People are living longer today more than ever before and because of that a large portion of the United States’ population is ageing and retired. The USA’s healthcare system was already under a huge strain before Covid 19, but now it’s nearly buckling! With a vulnerable population and thousands of patients being discharged from hospitals to home healthcare agencies, now is a prime time to start your own healthcare company to help fill in the gaps in the system. Every startup needs capital and one of the most efficient ways to acquire that is a loan.
Healthcare startups are in demand
Banks don’t just want to provide loans to the healthcare industry, they want their deposits and their bank accounts too. It’s a good investment, making it much easier for someone working in the healthcare field to secure a loan. The downside is that said loans come with more strings attached and require you to pay special attention to the contracts you sign. It’s important to understand what you’re giving up for collateral, who is financially liable if the loan defaults, and if the repayment plan is even possible for the scenario you’ve envisioned.
You have options
The two most common types of loans a healthcare startup will apply for are a business term loan and a medical practice loan, though sometimes if other avenues fail a Small Business Association (SBA) backed loan may be attractive. Each one requires increasingly more paperwork and specific criteria. With medical practice and SBA loans typically preferring the company to have been operating for at least a year. Additionally, there are alternative financing options such as business credit cards and lines of credit but we’re focusing specifically on loans. In other places like Australia, things are different and you may need a local mortgage broker like Blutin Finance to walk you through all the options you have.

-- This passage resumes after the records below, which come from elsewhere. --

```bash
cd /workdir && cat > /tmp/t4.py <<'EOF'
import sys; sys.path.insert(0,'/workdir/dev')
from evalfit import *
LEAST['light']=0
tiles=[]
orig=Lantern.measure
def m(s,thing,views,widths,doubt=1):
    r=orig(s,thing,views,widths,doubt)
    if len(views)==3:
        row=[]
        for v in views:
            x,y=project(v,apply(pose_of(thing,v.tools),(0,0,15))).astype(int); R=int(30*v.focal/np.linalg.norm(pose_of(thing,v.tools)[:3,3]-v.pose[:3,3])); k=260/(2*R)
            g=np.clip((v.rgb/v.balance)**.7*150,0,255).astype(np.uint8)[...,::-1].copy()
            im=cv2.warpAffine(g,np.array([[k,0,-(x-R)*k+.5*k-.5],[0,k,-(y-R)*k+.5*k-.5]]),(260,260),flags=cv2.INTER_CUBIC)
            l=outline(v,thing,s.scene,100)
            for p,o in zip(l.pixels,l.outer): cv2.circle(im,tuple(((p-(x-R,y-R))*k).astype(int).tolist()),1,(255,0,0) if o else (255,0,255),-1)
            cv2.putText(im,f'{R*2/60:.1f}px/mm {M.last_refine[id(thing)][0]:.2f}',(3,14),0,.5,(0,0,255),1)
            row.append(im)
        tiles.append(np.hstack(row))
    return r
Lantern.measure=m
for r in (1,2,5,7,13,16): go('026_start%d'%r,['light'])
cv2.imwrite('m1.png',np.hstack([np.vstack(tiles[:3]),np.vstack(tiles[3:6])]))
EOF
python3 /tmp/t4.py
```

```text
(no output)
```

The SBA and medical practice loans also have other criteria to be taken into account. For medical practice loans, you should be operating in specific businesses, such as a local doctors office or an optometrist, the actual specifics of which may vary depending on who the loan is from. The SBA on the other hand has several different programs available depending on whether you’re a woman, planning on opening a business in a rural area, and others as well.
What you need to provide
When you go to apply for a loan you will be expected to provide some documents. The documents requested may vary but usually include:
- Personal Information and Identification
- A Detailed Business Plan
- A Personal Credit Report
- Income Tax Returns
- Bank Statements
- Financial Statements
- Relevant Business Licenses
- Articles of Incorporation (If you’ve already filed for your business)
- Financial Projections
Once all the necessary paperwork has been submitted it’s a matter of deciding just how large of a loan you need. Once you have an amount, that will inform what term length is best. Traditionally, term loans of three years or more are for larger amounts of capital, but shorter terms may be available. You will also be expected to explain the loan’s investments. Most banks will be none too pleased with a proposal that contains details that are out of character for the type of business presented. Meanwhile, the federal government has strict regulations on paying down personal debt with a business loan.
The waiting game
Now you wait. Depending on who you’re waiting to hear from it could be as short as a week or as long as three to four months. The SBA for example is notorious for taking an extended period to get back to individuals about their loans, while larger banks have a shorter turn around time.
Things to remember
Now that you know how to apply for a loan, here are a few things to keep in mind. As a startup, you will have a more difficult time securing good terms because your business hasn’t been in operation. You don’t have an established revenue stream which will make it more of a risk.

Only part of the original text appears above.